Andreia Leite destacou igualmente a intenção manifestada de adotar cuidados especiais nesta época festiva, com 96% de respostas neste sentido entre 11 de dezembro e 03 de janeiro.
Quanto ao tipo de medidas a adotar nesta época festiva, os portugueses apontaram a testagem prévia aos encontros familiares (7,1%), o arejamento dos espaços (mais de 50%), a limitação de pessoas reunidas e a garantia de que todas tinham esquema vacinal atualizado.
Andreia Leite reconheceu "limitações nestes dados", mas sublinhou que tem havido uma evolução da perceção de risco, o que é "coerente com o agravamento da situação epidemiológica".

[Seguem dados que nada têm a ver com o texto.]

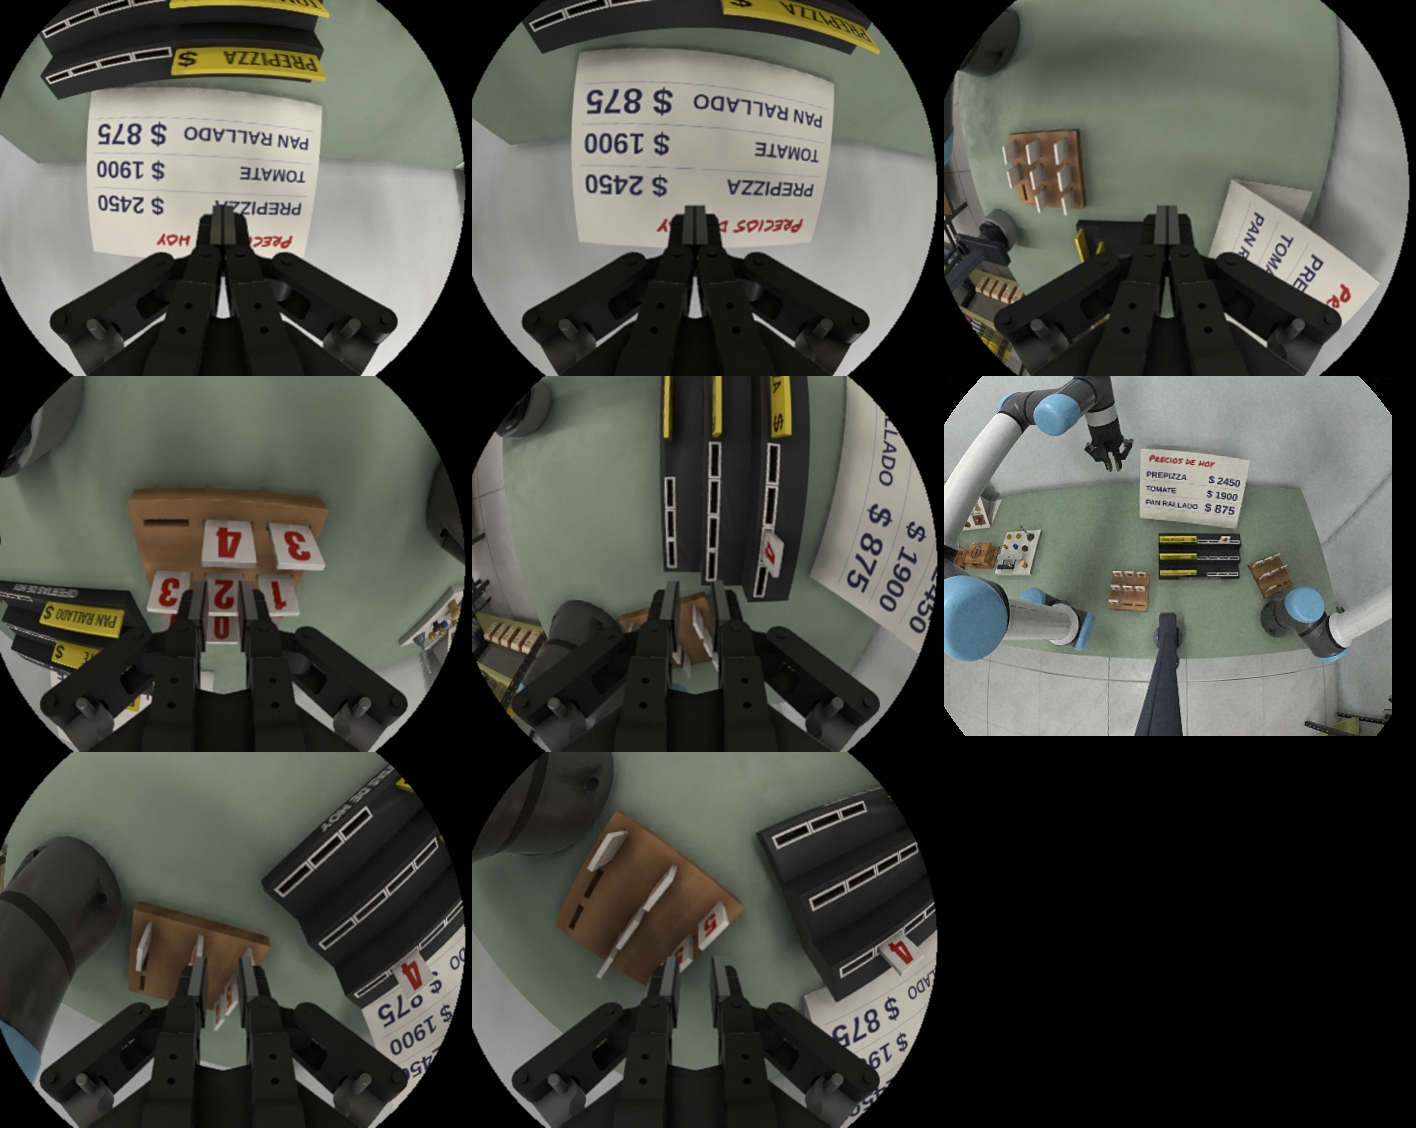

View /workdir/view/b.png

A especialista salientou igualmente a necessidade de as autoridades disponibilizarem mensagens consistentes, em particular no que se refere aos comportamentos a seguir em caso teste positivo, "sobretudo num contexto de mudança nas normas e de dificuldade de resposta atempada dos serviços".
No que se refere ao uso da máscara (sempre) em espaços fechados, os dados da ENSP indicam que, após um período de redução generalizada na adesão a medidas de proteção, houve "alguma recuperação, com nova quebra na última quinzena".
No caso da utilização de máscara em espaços fechados, "verificou-se uma recuperação para níveis semelhantes aos do final do verão, mas na última quinzena atestou-se novamente uma redução".
Registou-se também uma quebra na utilização de máscara em contexto de socialização, com cerca de um quarto dos participantes a reportar usar sempre máscara quando esteve próximo de pessoas não pertencentes ao agregado familiar (27,5%) e em convívios de grupo (25,2%), dados que, segundo ENSP, refletem os convívios familiares do período de festas.